Much of it—maybe even most of it—is overwhelming evidence of an obsession with expression. I even keep a Blog Log, to report to myself what I've been doing or have done or may possibly do to generate another entry. When I'm not specifically working on something I'll write about that in a file—the Notes entry I tend to compose every other Friday now always ends with this quote from me: "Avoiding work by writing about all the work I have to do is a standard device of mine that seems to be working." To my mind, it counts as writing. What got me into writing was not a desire to publish but a need to clarify my thinking by wrestling with the words I use to express it. It's generated a lot of sentences over the years.


In her essay on not giving up, Laura Maylene Walter reports that, though she finally has a debut novel, Body of Stars, coming out (and apparently an agent, since it went to auction), "that doesn't mean it's smooth sailing." She adds that "what we're all living through now—a global pandemic, a renewed and overdue call for justice for Black lives, continued political upheaval, climate change, and beyond—can make the pursuit of the writing life seem frivolous." I recently heard a writer friend express reluctance about posting something light, something lyrical, something intimate on her own blog or Facebook page, nervous about being thought to be indifferent to the terrible times we live in, as if she didn't feel the anxiety and anger and outrage that so many of us feel overwhelmed by.
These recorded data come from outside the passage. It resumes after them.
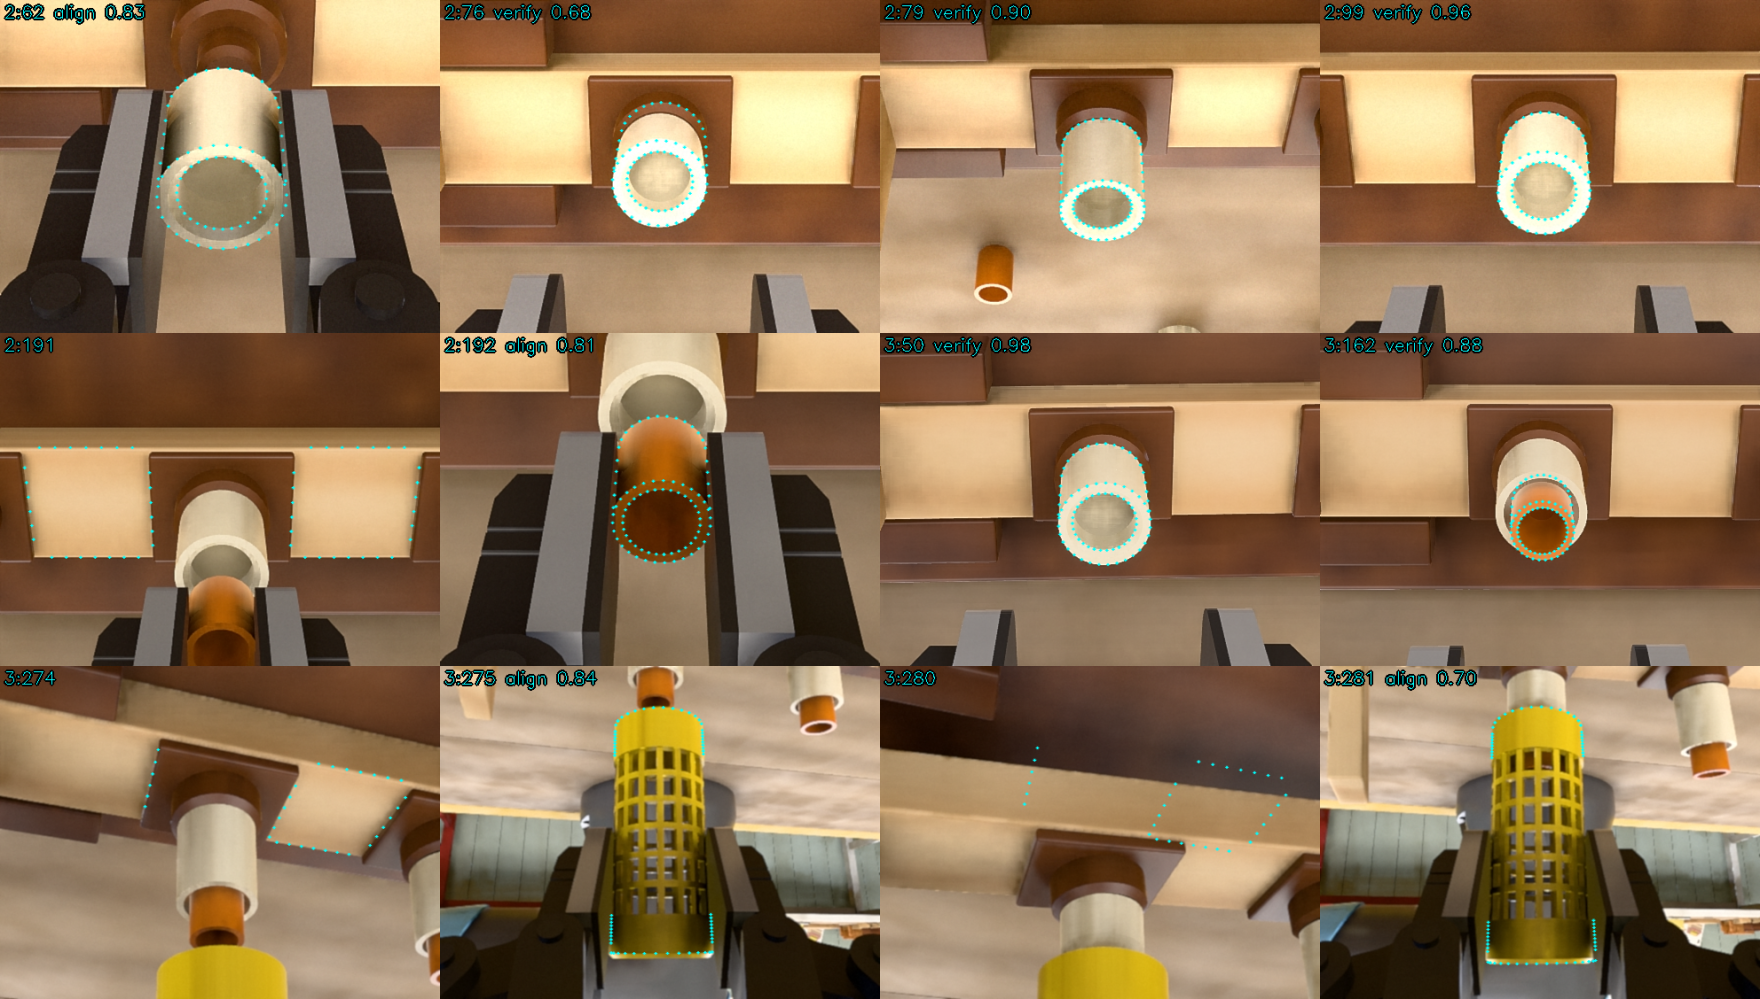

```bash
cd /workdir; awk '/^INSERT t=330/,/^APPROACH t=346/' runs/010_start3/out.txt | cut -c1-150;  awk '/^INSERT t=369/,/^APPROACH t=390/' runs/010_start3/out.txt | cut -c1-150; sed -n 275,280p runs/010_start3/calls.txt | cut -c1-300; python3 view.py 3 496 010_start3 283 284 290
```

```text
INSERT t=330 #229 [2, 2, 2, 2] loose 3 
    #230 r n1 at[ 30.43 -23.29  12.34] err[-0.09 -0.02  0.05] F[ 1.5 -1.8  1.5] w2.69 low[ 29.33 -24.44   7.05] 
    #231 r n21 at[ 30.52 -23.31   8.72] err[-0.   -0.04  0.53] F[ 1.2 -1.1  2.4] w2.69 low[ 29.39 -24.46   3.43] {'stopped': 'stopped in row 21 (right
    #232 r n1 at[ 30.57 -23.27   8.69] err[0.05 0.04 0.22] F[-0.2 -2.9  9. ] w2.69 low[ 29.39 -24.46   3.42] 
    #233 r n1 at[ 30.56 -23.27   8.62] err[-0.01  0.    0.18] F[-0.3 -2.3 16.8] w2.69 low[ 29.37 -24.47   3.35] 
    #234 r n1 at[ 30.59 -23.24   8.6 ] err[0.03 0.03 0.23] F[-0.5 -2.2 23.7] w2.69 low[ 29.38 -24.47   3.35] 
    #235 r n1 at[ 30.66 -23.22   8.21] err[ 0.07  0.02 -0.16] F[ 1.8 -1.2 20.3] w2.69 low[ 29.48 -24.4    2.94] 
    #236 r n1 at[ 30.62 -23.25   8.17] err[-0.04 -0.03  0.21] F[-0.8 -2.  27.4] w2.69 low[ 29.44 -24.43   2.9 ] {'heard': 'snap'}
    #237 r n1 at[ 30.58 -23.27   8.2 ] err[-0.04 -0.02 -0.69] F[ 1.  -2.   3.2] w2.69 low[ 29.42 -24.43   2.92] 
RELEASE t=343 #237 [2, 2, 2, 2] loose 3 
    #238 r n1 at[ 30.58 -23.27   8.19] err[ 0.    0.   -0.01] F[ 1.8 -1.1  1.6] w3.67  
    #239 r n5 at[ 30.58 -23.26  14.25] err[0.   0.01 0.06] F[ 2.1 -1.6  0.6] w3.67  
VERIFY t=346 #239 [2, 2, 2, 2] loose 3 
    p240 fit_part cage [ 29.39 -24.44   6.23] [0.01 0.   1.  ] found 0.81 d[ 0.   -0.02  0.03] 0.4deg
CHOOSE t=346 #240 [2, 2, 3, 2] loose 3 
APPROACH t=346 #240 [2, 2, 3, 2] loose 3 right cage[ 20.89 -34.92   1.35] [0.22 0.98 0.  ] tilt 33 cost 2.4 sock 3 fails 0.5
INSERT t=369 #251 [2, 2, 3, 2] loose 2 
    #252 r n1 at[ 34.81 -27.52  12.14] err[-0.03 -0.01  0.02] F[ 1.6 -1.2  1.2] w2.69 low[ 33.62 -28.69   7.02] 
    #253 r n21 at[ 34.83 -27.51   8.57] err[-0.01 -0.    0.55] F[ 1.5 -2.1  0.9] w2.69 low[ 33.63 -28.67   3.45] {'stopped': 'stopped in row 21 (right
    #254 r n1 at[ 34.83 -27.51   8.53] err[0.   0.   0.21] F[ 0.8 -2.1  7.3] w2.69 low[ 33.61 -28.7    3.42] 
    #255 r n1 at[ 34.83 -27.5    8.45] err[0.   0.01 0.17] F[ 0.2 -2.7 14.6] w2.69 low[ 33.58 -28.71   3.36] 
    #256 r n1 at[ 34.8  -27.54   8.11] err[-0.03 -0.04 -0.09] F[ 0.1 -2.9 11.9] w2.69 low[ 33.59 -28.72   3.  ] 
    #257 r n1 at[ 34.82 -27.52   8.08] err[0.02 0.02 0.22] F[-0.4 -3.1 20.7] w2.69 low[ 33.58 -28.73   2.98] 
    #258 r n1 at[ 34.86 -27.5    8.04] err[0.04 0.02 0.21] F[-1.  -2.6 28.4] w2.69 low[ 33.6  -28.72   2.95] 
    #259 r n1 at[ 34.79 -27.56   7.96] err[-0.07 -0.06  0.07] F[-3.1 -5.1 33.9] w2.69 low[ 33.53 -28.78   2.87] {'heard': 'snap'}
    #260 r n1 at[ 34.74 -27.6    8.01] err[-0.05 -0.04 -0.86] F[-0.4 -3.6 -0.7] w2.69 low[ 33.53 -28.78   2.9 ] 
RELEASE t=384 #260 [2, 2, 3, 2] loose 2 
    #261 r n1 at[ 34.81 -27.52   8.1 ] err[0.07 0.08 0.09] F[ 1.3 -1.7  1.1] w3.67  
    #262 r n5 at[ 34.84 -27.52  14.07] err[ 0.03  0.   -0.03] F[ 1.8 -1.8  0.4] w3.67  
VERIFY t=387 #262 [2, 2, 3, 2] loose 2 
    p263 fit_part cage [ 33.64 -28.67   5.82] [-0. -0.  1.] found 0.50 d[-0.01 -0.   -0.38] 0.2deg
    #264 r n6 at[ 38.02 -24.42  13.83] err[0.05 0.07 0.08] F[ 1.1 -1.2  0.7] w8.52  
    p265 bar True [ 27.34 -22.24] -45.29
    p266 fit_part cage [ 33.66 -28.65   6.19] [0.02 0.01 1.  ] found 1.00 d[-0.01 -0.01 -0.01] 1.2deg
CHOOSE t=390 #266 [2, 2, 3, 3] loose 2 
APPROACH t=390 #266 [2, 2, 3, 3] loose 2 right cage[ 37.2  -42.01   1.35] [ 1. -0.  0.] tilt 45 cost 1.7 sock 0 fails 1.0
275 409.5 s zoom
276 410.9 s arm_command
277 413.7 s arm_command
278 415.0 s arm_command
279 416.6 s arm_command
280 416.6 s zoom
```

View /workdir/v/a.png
But I know she does feel it all, as I do, as do most of the people whose Facebook posts I "like." That doesn't mean that any of us need to entirely abandon everything else that matters to us, ignore the things that grow out of who we are. As Walters observes, "we keep going, and we continue trying to make something meaningful with our words."


Wherever my future writing takes me—and wherever my future editing might help other writers take their writing—I'll hope that the words end up being necessary, being honest, being meaningful. I'll hope that we won't give up.